By Michael Wright, Currency Analyst
02 September 2010 15:58 GMT

Potential 24 Hour Setups

Currency Pair

Potential Target

Pivot Support

Pivot Resistance

Pending USDCAD Long

1.0610

1.0371

1.0721

*Trade updates during the course of the day will be provided through our real time news page.

Review of Price Action on the Previous Day’s Trade

Currency

Entry

Potential Target

Close

Short GBPJPY

131.213

130.4500

130.4500

*Price Action is From My Last Report on August 30th

The USDCAD is witnessing increased volatility ahead of tomorrow’s U.S nonfarm payrolls report. As of late, economists are forecasting payrolls to drop some 100K for the month of August, while expecting the unemployment rate to rise to 9.6 percent from 9.5 percent. Taking a look at last month’s disappointing labor force report on August 8th, the USDCAD rallied throughout the North American session as traders sought safety amid uncertainty in the world’s largest economy.

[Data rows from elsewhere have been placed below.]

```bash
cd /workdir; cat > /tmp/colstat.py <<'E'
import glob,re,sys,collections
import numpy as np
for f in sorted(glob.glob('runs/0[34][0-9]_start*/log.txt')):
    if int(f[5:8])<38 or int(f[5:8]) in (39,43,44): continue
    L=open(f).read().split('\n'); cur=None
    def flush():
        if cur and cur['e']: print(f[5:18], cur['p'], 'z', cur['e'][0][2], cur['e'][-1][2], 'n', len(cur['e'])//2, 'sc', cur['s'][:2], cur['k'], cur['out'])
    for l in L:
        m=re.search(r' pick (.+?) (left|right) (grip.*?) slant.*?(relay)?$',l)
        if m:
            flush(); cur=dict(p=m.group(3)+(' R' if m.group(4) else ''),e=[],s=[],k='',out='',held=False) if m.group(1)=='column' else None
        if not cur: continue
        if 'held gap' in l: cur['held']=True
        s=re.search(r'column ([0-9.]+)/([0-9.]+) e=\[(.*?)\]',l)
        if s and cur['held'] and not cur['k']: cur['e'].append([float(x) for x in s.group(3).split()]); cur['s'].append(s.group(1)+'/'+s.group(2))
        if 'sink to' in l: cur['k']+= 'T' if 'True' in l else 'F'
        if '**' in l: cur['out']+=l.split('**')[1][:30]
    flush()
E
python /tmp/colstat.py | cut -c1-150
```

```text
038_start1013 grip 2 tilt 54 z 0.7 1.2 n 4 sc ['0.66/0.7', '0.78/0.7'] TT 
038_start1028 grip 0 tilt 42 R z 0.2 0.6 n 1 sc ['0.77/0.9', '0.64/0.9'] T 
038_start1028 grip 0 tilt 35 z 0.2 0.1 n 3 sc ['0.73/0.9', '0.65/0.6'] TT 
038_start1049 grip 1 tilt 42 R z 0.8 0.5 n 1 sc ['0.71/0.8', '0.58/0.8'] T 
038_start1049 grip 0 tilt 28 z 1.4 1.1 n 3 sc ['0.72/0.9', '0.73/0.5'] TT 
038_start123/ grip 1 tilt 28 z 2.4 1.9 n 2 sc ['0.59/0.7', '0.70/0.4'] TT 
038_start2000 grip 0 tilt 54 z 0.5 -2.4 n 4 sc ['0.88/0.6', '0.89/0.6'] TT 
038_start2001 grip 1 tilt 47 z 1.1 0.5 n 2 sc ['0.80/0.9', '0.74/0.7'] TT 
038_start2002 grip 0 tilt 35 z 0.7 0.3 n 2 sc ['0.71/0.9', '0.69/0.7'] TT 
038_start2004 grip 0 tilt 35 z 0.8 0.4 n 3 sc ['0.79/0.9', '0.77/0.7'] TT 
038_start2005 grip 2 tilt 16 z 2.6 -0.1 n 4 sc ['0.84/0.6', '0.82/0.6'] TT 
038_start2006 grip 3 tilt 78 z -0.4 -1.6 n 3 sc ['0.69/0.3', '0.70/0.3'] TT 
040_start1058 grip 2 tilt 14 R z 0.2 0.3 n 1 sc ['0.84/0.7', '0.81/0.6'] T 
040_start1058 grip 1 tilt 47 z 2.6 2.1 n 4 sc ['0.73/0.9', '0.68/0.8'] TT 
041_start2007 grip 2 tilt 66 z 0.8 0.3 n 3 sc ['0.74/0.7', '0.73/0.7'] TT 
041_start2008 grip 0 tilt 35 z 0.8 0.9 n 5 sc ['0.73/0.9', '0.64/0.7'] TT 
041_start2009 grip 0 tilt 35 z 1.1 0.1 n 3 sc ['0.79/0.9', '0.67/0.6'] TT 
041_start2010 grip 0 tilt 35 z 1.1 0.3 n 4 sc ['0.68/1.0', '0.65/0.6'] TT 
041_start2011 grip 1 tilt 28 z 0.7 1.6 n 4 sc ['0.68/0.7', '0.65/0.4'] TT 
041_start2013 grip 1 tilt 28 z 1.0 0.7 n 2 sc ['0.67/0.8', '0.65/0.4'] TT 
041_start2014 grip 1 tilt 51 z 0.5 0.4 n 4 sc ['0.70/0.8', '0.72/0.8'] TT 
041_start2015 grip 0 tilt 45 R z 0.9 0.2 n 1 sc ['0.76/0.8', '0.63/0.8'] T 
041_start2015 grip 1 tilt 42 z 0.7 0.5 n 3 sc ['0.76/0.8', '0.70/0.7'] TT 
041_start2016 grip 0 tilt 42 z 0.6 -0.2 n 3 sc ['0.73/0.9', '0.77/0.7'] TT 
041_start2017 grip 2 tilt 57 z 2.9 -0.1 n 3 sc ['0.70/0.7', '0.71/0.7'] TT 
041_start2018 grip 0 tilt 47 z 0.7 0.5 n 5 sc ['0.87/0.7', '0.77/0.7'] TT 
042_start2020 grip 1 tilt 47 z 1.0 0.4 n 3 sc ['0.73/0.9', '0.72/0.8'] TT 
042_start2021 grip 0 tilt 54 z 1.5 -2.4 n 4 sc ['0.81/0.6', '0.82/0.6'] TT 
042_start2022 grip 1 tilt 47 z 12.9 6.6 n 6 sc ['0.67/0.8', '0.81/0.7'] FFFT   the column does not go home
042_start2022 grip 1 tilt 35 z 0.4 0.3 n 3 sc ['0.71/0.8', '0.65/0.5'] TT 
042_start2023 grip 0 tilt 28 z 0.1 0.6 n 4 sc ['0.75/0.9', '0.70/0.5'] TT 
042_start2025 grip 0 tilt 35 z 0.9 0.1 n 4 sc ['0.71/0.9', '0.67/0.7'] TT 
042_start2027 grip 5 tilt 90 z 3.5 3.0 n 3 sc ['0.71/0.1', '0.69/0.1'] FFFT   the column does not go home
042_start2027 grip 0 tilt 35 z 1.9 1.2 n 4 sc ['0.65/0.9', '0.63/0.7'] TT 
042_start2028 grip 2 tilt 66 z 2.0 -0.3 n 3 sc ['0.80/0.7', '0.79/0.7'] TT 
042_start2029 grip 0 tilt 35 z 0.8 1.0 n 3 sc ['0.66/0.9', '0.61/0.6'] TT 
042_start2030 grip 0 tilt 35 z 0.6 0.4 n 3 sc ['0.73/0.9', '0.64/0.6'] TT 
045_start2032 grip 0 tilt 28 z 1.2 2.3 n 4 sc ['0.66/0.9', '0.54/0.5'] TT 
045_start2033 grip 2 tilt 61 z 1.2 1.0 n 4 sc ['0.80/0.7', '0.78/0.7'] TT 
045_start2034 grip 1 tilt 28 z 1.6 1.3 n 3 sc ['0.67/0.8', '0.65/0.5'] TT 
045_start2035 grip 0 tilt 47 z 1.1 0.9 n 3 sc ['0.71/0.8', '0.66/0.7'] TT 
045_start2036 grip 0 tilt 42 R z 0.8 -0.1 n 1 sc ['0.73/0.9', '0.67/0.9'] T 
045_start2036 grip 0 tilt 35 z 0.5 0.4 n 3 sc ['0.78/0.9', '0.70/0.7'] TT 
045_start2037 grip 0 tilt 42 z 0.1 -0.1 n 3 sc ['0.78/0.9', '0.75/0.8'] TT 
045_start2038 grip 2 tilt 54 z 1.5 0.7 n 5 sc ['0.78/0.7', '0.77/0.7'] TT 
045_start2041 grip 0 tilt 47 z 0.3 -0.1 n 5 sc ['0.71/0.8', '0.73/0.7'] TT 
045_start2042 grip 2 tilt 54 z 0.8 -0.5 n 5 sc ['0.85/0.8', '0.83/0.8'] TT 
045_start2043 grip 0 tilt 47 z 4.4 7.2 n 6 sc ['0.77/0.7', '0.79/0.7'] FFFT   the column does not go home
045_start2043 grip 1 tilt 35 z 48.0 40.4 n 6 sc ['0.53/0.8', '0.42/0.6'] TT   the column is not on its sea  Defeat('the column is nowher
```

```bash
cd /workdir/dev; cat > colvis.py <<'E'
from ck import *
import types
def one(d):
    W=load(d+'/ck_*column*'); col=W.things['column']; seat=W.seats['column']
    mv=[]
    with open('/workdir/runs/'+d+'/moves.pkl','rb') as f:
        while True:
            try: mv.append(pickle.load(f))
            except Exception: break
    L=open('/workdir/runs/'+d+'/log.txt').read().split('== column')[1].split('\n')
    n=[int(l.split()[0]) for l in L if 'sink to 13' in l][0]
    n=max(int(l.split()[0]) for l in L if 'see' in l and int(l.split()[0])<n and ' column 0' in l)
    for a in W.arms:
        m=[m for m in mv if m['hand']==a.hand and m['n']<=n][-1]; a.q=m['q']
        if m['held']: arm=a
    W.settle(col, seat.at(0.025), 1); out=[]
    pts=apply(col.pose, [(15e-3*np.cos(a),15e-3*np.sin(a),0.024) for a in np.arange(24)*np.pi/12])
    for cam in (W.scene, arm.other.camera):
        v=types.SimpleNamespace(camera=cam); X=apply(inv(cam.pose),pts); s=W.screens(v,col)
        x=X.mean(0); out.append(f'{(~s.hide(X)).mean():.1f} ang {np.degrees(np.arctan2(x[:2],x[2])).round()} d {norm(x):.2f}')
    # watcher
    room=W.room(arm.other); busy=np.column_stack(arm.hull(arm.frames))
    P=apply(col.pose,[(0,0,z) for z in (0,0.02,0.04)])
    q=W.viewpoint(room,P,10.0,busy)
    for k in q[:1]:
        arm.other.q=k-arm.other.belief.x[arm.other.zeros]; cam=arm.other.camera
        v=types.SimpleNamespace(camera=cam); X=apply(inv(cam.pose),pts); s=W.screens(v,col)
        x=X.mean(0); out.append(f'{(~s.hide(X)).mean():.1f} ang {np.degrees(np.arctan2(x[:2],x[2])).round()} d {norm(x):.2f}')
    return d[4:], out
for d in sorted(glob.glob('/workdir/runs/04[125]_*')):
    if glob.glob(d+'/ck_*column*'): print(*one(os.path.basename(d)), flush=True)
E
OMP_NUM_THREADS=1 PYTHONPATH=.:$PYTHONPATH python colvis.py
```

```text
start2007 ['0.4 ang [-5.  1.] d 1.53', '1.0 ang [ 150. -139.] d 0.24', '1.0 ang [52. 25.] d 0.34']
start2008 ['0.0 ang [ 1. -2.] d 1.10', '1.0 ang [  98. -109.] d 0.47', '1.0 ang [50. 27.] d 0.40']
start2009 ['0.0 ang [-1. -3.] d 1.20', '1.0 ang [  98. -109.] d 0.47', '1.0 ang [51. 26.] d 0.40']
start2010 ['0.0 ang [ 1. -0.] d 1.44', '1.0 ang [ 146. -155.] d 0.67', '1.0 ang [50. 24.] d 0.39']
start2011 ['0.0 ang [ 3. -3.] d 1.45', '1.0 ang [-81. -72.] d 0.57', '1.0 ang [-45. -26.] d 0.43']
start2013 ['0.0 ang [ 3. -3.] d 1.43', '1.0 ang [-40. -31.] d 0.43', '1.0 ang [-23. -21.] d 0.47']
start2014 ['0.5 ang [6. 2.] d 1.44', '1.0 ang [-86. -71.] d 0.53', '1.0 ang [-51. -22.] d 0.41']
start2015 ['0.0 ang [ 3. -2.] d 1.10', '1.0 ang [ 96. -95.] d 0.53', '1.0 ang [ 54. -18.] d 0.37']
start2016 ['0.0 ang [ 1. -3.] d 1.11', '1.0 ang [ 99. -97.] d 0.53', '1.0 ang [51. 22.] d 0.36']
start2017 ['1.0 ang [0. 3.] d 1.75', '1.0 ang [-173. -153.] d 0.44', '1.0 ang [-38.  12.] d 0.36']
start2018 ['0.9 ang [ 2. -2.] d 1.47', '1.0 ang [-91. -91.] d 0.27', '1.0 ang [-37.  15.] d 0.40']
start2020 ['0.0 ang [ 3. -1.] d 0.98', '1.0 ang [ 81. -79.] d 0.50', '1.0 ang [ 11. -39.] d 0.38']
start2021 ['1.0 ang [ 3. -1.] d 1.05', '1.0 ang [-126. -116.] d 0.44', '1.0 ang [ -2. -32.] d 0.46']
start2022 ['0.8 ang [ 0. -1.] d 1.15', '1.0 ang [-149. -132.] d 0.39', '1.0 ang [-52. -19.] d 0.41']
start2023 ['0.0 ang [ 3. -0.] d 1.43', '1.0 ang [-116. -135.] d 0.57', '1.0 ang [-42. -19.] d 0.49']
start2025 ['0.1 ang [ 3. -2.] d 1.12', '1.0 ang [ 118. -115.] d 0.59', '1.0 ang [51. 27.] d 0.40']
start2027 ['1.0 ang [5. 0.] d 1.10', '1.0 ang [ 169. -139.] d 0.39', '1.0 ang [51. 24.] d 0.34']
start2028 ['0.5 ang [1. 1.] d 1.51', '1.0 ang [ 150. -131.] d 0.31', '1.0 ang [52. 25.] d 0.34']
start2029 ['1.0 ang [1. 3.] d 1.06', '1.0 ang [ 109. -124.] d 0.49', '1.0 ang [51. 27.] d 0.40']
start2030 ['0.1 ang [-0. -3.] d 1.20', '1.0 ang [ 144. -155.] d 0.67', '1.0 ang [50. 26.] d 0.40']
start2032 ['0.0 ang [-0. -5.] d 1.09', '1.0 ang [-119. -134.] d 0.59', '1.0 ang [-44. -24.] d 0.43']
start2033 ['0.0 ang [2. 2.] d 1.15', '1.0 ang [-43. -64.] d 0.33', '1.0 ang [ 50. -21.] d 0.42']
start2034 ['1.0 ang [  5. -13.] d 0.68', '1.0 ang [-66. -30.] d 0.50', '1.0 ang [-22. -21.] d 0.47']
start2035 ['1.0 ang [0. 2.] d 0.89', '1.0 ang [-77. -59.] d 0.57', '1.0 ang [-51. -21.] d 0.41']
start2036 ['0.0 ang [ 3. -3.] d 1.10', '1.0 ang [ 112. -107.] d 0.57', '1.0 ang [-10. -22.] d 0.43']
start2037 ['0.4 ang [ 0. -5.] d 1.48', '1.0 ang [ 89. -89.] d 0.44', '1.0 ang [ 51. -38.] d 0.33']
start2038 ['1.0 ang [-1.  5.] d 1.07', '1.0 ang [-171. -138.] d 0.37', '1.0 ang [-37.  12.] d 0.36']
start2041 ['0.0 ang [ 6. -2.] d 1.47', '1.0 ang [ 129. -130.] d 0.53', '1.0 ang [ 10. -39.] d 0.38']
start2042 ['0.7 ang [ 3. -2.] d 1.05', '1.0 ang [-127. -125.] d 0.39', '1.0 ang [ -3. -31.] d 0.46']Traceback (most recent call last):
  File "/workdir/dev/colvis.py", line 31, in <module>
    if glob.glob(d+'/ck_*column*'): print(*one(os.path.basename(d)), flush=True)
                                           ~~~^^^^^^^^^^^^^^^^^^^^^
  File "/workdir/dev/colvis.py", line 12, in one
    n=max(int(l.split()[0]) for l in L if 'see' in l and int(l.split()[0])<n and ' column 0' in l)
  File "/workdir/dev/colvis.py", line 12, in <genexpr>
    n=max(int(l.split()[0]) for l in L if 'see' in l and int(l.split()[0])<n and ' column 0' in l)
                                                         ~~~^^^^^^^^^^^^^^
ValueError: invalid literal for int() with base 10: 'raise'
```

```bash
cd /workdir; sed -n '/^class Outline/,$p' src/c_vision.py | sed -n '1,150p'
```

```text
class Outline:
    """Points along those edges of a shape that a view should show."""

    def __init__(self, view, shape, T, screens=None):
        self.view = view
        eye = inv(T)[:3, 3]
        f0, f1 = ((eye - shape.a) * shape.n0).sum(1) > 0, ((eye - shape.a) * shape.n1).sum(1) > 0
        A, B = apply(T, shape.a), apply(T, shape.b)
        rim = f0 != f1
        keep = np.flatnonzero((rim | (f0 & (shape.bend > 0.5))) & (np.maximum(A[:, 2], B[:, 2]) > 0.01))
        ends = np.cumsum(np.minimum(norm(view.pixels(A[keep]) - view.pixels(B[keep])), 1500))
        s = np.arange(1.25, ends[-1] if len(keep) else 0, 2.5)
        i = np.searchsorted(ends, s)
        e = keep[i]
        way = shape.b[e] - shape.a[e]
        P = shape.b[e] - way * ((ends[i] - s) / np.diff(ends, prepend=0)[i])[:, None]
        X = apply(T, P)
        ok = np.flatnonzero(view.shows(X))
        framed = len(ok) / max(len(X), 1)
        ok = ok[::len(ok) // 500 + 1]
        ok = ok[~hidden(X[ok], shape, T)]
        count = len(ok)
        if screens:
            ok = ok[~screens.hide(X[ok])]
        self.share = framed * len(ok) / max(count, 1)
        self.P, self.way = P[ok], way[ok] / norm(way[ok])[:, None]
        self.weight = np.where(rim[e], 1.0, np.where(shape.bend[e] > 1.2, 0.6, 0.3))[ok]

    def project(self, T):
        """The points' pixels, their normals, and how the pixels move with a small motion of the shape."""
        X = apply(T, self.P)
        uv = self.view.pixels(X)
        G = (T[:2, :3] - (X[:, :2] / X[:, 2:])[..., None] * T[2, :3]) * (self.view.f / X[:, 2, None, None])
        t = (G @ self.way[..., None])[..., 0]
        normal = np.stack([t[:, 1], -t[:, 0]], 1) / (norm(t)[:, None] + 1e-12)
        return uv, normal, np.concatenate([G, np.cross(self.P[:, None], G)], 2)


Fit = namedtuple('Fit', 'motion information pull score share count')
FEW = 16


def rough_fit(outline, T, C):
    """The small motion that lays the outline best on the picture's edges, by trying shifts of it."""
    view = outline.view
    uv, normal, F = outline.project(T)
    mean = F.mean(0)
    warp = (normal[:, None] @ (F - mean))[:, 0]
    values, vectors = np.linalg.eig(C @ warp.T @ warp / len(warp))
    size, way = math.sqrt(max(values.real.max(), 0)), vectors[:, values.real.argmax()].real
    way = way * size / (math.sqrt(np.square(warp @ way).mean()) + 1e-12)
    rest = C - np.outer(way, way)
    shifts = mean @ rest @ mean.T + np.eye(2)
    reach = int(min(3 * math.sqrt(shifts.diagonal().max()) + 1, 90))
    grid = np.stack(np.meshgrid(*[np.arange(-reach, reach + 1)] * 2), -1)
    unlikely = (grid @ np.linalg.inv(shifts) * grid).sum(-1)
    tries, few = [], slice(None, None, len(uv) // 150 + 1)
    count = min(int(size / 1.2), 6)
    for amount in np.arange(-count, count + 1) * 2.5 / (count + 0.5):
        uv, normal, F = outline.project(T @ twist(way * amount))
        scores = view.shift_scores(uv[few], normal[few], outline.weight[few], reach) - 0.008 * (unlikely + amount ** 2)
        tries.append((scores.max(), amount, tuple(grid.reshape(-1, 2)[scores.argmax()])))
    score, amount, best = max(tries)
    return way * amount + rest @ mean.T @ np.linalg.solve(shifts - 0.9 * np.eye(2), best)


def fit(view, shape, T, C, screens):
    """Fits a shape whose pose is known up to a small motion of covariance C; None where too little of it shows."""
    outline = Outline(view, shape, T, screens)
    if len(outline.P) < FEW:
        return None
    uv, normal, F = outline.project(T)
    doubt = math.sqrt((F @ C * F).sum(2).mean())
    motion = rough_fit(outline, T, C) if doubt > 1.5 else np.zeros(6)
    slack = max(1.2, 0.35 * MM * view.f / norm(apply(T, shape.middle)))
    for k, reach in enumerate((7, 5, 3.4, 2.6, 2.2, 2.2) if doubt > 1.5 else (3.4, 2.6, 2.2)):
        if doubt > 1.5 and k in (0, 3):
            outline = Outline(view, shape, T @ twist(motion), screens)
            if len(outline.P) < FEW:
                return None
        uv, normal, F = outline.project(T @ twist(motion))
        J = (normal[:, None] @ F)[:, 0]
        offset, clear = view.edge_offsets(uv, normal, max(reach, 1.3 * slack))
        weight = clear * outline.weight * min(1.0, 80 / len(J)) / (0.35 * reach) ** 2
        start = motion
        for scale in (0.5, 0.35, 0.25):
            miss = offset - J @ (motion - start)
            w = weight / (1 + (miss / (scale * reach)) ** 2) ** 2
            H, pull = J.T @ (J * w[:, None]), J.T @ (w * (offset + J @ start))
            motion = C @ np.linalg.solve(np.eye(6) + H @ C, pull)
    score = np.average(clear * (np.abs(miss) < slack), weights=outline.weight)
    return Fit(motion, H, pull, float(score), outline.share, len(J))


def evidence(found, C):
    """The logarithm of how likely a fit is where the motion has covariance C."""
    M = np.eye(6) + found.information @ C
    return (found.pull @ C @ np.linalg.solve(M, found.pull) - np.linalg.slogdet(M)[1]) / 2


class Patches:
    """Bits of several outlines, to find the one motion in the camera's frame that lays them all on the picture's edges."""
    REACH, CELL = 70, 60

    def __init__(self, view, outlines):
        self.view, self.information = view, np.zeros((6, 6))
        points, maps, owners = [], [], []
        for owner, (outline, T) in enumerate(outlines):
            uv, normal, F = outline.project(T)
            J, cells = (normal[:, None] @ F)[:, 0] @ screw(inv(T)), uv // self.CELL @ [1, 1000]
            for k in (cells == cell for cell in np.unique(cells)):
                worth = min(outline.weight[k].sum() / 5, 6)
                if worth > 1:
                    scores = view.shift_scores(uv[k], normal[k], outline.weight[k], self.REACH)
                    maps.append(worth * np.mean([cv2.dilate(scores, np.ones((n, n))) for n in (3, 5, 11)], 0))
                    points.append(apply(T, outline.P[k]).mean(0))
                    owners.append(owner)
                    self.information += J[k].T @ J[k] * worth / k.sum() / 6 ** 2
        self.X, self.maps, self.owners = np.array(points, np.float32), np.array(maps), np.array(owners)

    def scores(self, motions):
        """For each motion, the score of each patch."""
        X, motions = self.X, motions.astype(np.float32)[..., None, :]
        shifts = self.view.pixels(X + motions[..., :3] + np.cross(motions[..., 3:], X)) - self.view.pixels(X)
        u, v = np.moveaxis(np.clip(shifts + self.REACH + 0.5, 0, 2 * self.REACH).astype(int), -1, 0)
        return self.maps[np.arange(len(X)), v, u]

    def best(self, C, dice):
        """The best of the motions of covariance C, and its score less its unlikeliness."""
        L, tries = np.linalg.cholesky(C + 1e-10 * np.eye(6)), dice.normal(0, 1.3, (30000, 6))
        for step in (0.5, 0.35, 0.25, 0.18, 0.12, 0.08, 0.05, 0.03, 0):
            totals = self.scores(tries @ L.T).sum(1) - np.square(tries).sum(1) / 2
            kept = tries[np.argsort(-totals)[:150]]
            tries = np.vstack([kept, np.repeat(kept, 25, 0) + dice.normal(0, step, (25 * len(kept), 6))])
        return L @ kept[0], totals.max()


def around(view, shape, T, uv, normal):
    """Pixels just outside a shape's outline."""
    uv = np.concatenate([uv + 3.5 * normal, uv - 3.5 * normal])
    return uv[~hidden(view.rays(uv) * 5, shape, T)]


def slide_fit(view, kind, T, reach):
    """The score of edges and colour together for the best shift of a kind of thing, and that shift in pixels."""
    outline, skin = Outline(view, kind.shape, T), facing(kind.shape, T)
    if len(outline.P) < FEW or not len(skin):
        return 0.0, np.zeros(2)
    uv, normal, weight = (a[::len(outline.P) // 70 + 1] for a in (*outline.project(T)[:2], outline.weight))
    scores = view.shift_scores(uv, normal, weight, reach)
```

With the markets looking for direction, I do not rule out a similar reaction subsequent to tomorrow’s release. At the same time, taking a look at the USDCAD daily chart, the pair has been range bound for the past couple of sessions, ranging between the 23.6 percent and 38.2 percent Fibonacci retracements, with price action now hovering above the latter. At the same time, the pair looks to have found support on the rising trend line. All in all, tomorrow’s labor force report from the U.S. may set the stage for a potential profitable trade if figures tumble more than expected, in conjunction with the previous reading displaying a downward revision.

USDCAD 15 Minute Chart

Intraday_Trading_09.02_1_body_usdcad4.png, USDCAD Test of the 38.2% Fibonacci Retracement Ahead of the U.S. NFP Report May Set the Stage for an Intraday Trade

Charts Created Using FXCM’s Strategy Trader

Close: 1.05214

SSI: 1.1467

Retail positioning relates to our speculative sentiment index which illustrates where traders are at in the market. The larger the retail positioning is within the highlighted area, the more likely it is that longs exceed shorts or vice versa. We will look to use this indicator in conjunction with other technical developments to dictate price action over the next 24 hours.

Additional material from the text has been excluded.